FIG. 1 is a block diagram showing the configuration of a railway vehicle speed measuring device according to an embodiment of the present invention.

FIG. 2 is a schematic diagram for explaining a state in which the speed measuring device for a railway vehicle according to one embodiment of the present invention is mounted on a railway vehicle.

FIG. 3 is an explanatory diagram showing the internal structure of an electromagnetic ultrasonic probe and the principle of generating elastic ultrasonic waves in a railway track.

FIG. 4 is a schematic diagram showing a relative positional relationship between an electromagnetic ultrasonic probe and a railway track.

FIG. 5 is a waveform chart for explaining the operation of the railway vehicle speed measuring device according to the embodiment of the present invention.

FIG. 6 is a schematic diagram for explaining a state in which a conventional Doppler type ground speed sensor is mounted on a vehicle.

[Explanation of symbols]

DESCRIPTION OF SYMBOLS 1 ... Railroad track 2 ... Vehicle 3 ... Conventional Doppler type ground speed sensor 4 ... Elastic ultrasonic wave which propagates in a rail 5, 6 ... Permanent magnet 7 ... Coil 8 ... Transmission / reception switch 9 ₁ , 9 ₂ ... Bandpass filter 10 ₁ , 10 ₂ … amplifier circuit 11 ₁ , 11 ₂
... Detection circuits 12 ₁ and 12 ₂ ... Level comparison circuits 13 ₁ and 13 ₂
... AND gate circuit 14 ... phase difference detection circuit 15 ... drive signal generation circuit 16 ... power amplifier circuit 17 ... thermistor 18 ... central processing circuit TD ₁ , TD ₂
... Electromagnetic ultrasonic probe 100 ... Electrical circuit part of speed measuring device for railway vehicle 101 ... Transmission system circuit 102 ... Reception system circuit

Claims (4)

[Claims] 1. An electromagnetic ultrasonic probe mounted on a floor of a railway vehicle at a predetermined interval along a direction of a railway track and with a tip portion thereof close to a surface of the railway track.
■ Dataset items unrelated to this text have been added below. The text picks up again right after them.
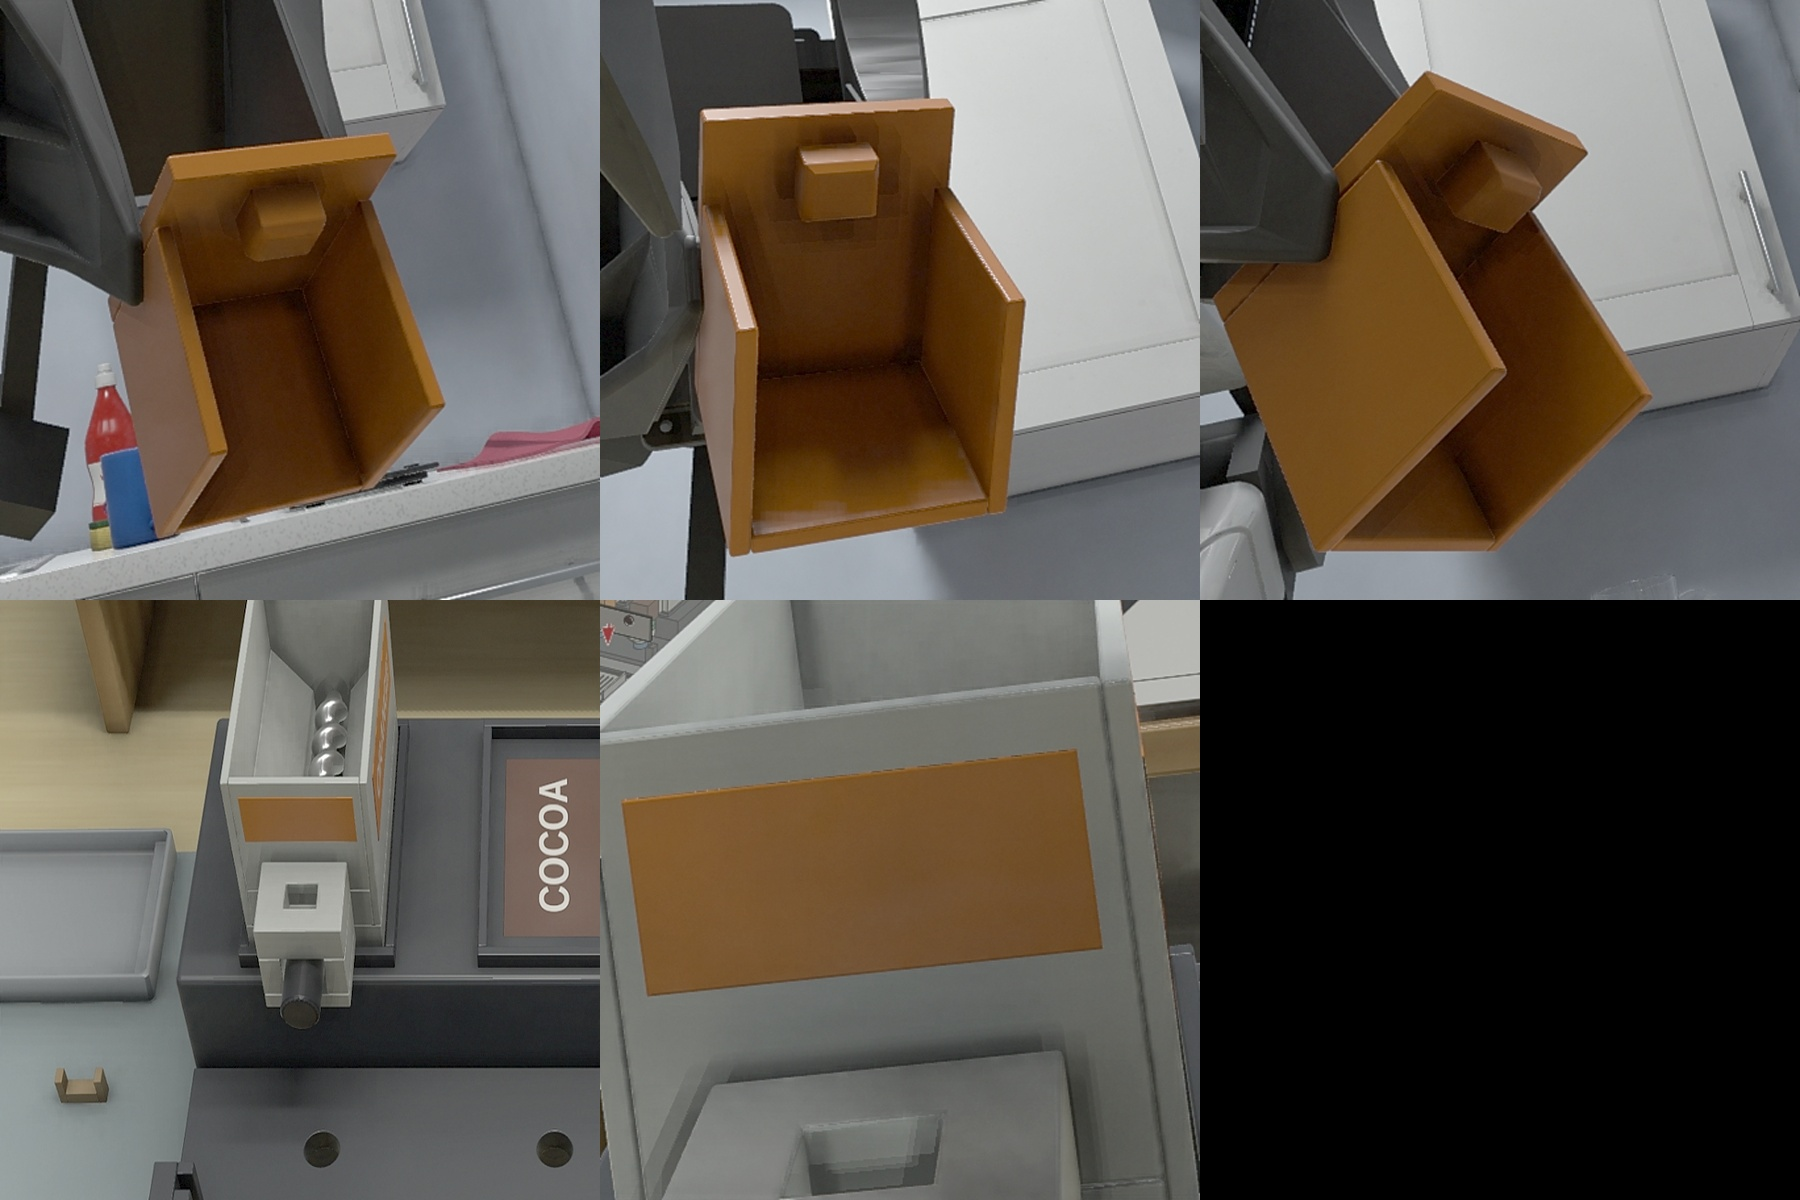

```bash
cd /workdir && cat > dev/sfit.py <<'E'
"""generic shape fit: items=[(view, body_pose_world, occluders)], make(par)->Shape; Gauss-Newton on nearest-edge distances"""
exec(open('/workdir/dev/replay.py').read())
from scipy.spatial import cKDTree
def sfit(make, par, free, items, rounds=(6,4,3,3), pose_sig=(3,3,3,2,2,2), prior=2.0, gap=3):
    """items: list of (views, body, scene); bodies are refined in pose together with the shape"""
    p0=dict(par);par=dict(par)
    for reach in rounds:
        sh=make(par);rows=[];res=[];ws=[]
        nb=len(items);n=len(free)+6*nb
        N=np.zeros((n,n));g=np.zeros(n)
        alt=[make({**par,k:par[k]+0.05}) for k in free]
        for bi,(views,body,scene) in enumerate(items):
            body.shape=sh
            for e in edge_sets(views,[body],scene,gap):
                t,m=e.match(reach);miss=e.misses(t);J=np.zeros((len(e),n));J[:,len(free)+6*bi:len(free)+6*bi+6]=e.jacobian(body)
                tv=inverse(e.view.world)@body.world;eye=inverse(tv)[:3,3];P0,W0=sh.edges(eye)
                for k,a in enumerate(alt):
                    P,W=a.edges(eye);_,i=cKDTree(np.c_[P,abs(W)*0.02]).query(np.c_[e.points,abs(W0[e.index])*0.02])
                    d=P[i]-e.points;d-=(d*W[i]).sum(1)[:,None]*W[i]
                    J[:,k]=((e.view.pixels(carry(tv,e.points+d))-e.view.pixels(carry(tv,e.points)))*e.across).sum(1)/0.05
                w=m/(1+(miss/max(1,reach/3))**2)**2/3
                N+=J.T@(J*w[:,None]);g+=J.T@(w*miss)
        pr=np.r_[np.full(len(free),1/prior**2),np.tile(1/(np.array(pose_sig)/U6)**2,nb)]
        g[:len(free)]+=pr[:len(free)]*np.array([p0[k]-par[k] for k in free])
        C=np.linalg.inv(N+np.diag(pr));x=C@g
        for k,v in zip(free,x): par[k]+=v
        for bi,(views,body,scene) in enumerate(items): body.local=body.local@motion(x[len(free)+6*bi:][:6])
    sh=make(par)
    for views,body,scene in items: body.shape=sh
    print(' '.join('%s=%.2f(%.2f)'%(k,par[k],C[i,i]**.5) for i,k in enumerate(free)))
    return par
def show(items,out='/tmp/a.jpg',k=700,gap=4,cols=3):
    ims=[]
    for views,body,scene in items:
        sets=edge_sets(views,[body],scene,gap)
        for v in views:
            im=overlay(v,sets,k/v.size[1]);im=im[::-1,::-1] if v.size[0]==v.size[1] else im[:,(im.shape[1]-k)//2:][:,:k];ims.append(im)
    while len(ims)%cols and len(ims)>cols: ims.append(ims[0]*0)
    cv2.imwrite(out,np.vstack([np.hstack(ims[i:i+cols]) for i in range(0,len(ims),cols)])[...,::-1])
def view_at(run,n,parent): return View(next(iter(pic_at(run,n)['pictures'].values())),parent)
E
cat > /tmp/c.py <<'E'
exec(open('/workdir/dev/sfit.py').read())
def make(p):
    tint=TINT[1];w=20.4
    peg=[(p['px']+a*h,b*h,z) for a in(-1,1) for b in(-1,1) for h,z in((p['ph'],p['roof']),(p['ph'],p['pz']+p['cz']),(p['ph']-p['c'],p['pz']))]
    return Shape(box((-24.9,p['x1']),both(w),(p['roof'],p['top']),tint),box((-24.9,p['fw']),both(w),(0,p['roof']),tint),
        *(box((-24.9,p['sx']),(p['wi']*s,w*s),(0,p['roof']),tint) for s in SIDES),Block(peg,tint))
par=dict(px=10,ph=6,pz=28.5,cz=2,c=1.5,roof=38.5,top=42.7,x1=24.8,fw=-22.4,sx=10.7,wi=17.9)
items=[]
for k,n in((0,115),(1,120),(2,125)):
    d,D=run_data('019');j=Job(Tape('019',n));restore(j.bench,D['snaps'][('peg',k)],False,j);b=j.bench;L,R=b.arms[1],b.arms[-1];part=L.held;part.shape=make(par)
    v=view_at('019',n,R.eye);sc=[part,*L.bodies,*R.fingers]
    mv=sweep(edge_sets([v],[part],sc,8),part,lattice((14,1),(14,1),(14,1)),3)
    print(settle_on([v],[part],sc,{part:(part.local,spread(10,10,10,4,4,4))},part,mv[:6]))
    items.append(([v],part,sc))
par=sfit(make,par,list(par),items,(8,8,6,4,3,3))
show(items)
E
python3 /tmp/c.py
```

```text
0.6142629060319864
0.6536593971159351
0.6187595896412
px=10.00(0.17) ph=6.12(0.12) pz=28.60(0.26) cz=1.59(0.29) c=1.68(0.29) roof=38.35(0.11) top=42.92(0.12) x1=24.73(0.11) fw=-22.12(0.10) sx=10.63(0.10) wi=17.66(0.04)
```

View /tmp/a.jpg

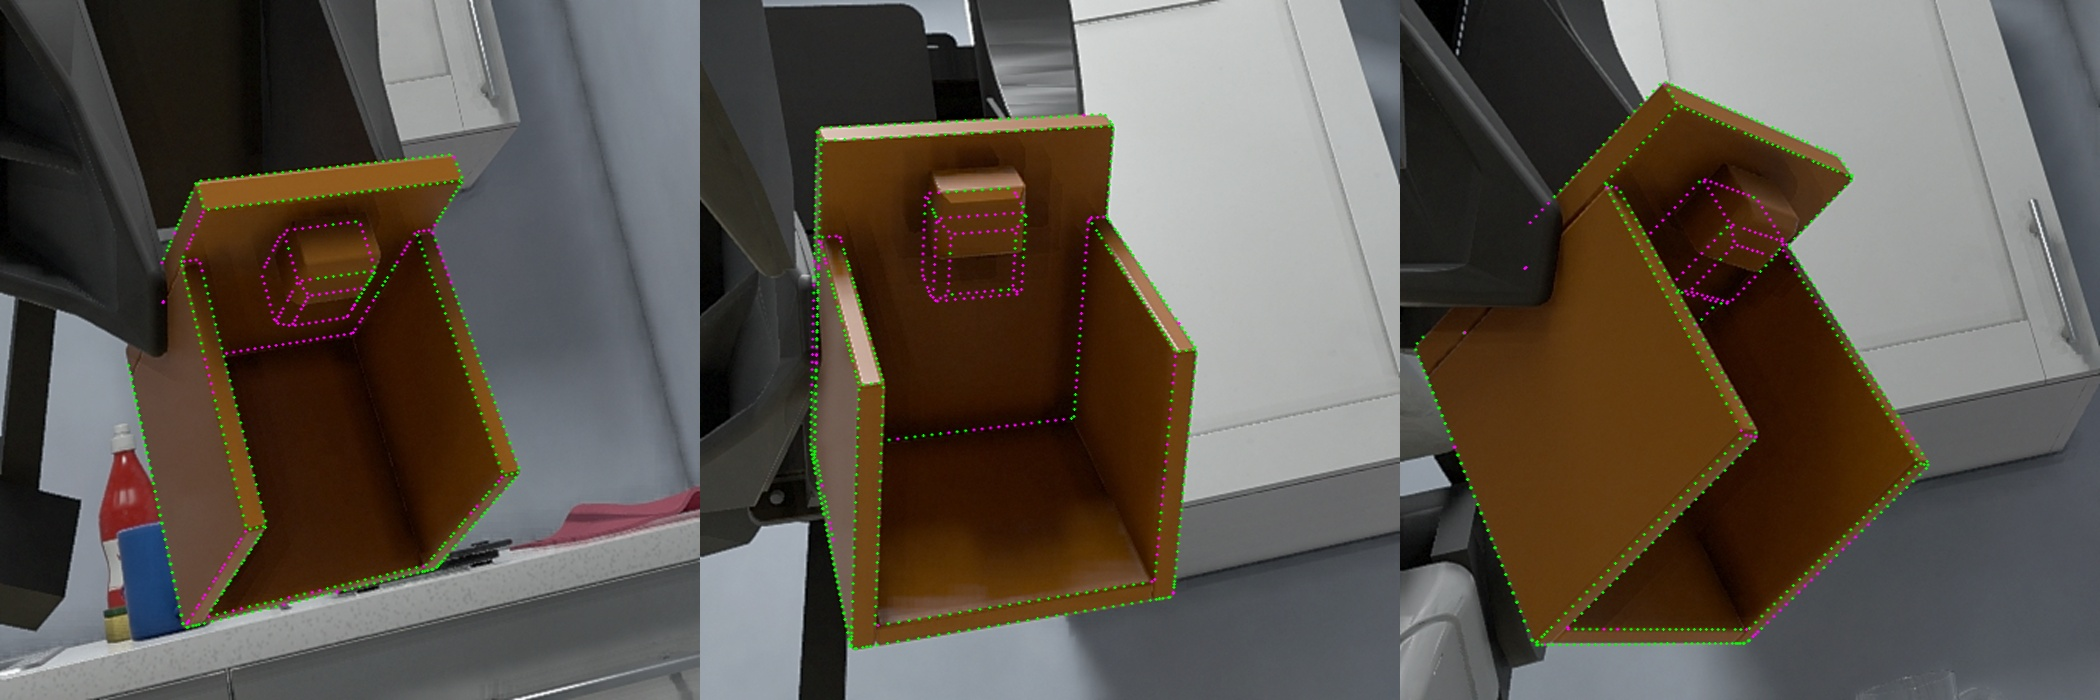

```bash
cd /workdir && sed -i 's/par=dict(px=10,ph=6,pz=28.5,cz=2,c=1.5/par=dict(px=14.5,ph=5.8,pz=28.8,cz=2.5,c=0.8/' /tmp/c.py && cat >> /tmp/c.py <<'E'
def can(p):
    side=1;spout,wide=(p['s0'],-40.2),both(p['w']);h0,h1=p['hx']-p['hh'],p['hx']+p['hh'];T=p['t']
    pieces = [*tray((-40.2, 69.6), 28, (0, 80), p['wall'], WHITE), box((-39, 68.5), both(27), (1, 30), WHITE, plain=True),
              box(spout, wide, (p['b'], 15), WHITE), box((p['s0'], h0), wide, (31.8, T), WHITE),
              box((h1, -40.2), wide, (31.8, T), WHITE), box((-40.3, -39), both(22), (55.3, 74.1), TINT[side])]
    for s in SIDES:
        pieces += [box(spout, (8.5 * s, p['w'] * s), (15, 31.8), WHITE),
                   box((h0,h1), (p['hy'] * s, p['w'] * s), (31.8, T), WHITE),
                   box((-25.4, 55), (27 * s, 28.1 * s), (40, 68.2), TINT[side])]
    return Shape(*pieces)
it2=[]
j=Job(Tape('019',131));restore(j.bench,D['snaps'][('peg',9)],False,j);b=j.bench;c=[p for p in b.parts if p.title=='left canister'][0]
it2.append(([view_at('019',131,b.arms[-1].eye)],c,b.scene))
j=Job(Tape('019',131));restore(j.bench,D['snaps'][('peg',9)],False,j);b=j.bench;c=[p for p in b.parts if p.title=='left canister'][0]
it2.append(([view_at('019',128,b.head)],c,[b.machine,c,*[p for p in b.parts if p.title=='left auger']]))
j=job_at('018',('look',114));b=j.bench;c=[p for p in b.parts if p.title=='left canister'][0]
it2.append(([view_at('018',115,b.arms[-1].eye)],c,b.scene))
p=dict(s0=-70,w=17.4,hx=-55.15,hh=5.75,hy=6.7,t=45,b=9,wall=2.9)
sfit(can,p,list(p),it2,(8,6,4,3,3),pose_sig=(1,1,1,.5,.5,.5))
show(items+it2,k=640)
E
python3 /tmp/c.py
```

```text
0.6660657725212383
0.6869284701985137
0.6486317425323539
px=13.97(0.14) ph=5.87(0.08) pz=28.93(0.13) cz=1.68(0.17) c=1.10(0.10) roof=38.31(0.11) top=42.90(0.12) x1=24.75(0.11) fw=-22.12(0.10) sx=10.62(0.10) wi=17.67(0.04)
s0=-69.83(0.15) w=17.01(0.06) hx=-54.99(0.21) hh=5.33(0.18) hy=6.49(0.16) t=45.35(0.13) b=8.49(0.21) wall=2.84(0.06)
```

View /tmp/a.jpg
Elastic ultrasonic waves are generated in the railway track by one electromagnetic ultrasonic probe, and the elastic ultrasonic waves propagated in the railway track are detected by the other electromagnetic ultrasonic probe. Calculating the speed of the railway vehicle based on the propagation time of the elastic ultrasonic wave in the railway track from the time when the elastic ultrasonic wave is generated by the probe to the time when the elastic ultrasonic wave is detected by the one electromagnetic ultrasonic probe. Characteristic speed measuring device for railway vehicles. 2. A plurality of electromagnetic ultrasonic probes mounted on a floor of a railway vehicle at predetermined intervals along the direction of the railway track and with their tip portions close to the surface of the railway track. Provided, simultaneously generate elastic ultrasonic waves in a railway track by the plurality of electromagnetic ultrasonic probes, and detect the elastic ultrasonic waves propagated in the railway track by the plurality of electromagnetic ultrasonic probes, respectively. , Detecting the propagation time difference or equivalent phase difference of the elastic ultrasonic wave in the railway track from the generation of the elastic ultrasonic wave to the detection of the elastic ultrasonic wave by each electromagnetic ultrasonic probe, and from the time difference or the equivalent phase difference. A speed measuring device for a railway vehicle, wherein a speed of the railway vehicle is obtained. 3. The speed measuring device for a railway vehicle according to claim 1, wherein the elastic ultrasonic wave propagating in the railway track is a single frequency tone berth signal. . 4. The railway vehicle speed measuring device according to claim 1, further comprising a correcting means for correcting the propagation speed of the elastic ultrasonic wave propagating in the railway track based on a temperature change. Characteristic speed measuring device for railway vehicles.